Riyadh — Saudi Arabia is moving at a faster pace towards abolishing the sponsorship (kafeel) system with the unveiling of the “Special Privilege Iqama” system, which was approved by the Shoura Council on Wednesday.

The “Special Privilege Iqama” system will grant expatriates special privileges in terms of freedom of movement to and from Saudi Arabia without the need for consent from the sponsor.

Saudi Arabia has set up a center — “Center of Distinguished Iqama” — that will be concerned with the affairs of this type of residency.

There will be two types of Iqamas — a permanent residence permit and a temporary residence permit with specific fees. They will grant the holder a number of privileges including practicing business, according to specific conditions.

According to, several economic experts have welcomed the “Special Privilege Iqama” system.

On his Twitter account, economic expert Fadl Abulaynain said the “Special Privilege Iqama” system combats commercial cover-up (tasattur) in the Kingdom.

It grants the expatriate along with his family privileges, including obtaining visas for relatives, recruitment of domestic workers, owning real estate and means of transport, among others.

The system requires payment of certain fees to be specified by the executive bylaw.

The “Special Privilege Iqama” is in line with what was announced by Crown Prince Muhammad Bin Salman, deputy premier and minister of defense, on the Saudi Green Card during an interview with Al-Arabiya satellite channel in 2016.

The Crown Prince confirmed that the proposed Green Card system would enable Arabs and Muslims to live for long periods of time in the Kingdom. It will be one of the sources of investment in the Kingdom. He had also said that it would be implemented within the coming five years.

Speaking to Al-Eqtisadiah, Saudi economist and Shoura Council member Fahd Bin Juma said this project is meant to attract investments from affluent expatriates. They will be granted “Special Privilege Iqama”, as is implemented in many countries of the world.

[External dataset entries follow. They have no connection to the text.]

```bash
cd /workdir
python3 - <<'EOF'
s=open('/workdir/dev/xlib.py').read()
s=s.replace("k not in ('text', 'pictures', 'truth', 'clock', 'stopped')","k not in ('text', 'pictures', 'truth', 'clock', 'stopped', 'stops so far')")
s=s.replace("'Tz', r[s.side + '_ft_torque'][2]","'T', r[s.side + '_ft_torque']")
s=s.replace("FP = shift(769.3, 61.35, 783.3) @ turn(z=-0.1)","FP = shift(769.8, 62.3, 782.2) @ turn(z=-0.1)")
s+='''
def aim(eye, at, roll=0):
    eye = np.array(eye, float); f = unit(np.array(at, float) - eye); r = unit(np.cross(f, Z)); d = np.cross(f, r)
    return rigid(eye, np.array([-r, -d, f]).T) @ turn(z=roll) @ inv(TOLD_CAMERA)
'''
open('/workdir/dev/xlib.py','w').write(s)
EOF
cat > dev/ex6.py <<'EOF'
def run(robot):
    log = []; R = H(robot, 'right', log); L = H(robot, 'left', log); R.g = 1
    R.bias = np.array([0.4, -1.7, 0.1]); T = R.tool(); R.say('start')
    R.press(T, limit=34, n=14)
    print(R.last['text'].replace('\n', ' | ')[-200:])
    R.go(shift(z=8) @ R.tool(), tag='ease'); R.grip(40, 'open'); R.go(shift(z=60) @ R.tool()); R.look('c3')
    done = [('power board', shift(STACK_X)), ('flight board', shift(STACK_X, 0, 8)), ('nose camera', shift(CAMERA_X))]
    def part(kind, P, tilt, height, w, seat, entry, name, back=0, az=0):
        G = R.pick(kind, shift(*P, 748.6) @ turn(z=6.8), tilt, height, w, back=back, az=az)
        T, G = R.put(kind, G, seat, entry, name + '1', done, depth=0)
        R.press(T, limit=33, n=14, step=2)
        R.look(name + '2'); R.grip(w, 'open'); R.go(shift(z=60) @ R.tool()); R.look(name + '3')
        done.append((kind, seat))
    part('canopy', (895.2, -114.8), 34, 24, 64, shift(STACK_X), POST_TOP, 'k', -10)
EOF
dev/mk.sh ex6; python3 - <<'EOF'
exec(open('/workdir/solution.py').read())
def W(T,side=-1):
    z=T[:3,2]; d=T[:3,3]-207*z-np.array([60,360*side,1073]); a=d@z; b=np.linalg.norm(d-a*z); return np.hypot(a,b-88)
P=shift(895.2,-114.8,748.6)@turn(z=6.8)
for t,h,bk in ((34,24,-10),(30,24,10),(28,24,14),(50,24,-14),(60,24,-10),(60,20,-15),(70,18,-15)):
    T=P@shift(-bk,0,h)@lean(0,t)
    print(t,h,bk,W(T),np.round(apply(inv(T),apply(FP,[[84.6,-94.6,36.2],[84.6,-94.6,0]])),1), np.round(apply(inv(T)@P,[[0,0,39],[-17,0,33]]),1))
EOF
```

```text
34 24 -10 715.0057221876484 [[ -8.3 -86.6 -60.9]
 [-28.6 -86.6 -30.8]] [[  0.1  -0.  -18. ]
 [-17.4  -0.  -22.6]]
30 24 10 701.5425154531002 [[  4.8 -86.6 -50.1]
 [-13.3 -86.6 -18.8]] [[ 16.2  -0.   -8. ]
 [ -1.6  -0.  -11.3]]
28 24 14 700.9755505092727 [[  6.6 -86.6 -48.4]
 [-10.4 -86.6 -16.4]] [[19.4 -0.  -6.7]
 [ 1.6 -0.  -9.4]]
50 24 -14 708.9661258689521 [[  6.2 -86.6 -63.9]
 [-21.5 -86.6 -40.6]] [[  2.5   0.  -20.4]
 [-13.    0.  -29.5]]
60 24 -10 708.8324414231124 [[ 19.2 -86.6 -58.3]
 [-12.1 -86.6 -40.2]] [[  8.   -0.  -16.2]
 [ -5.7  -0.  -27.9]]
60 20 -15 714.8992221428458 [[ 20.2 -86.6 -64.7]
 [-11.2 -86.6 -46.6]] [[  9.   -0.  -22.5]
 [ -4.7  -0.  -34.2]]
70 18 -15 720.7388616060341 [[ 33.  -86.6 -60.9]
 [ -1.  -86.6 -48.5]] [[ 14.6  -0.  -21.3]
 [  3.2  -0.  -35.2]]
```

He added: “This means that these expatriates will invest within the country. It will enable them to employ Saudis. This is another goal and an economic added value with regard to investment or employment.”

Bin Juma said that the Shoura Council approval of this project was necessary in order to convert expatriates’ activities from an illegal economic activity in the form of control of the supply shops and supermarkets to a legal economy in which they pay taxes. It will also enable the state to know the remittances and the financial details of this category of residents.

Meanwhile, Dr. Ihsan Buhlaiqah, former member of the Shoura Council, said that the “Special Privilege Iqama” system in Saudi Arabia has many positives, as it will attract financiers, people with high financial capability and long experience and leading figures. This is not only in the field of investments, but also in coming up with ideas leading to contributing to diversifying the Saudi economy.

Buhlaiqah mentioned that the new system will solve a number of cases in which investors resort to tasattur, causing great harm to the Saudi economy as a result of disorganized work and the existence of an owner just in name whereas the actual owner of these investments is someone else.

This investor might even be practicing undeclared activities. He said this system would leave no room for resorting to tasattur. It will also attract people to live in the Kingdom and invest in it. — al-Arabiya English.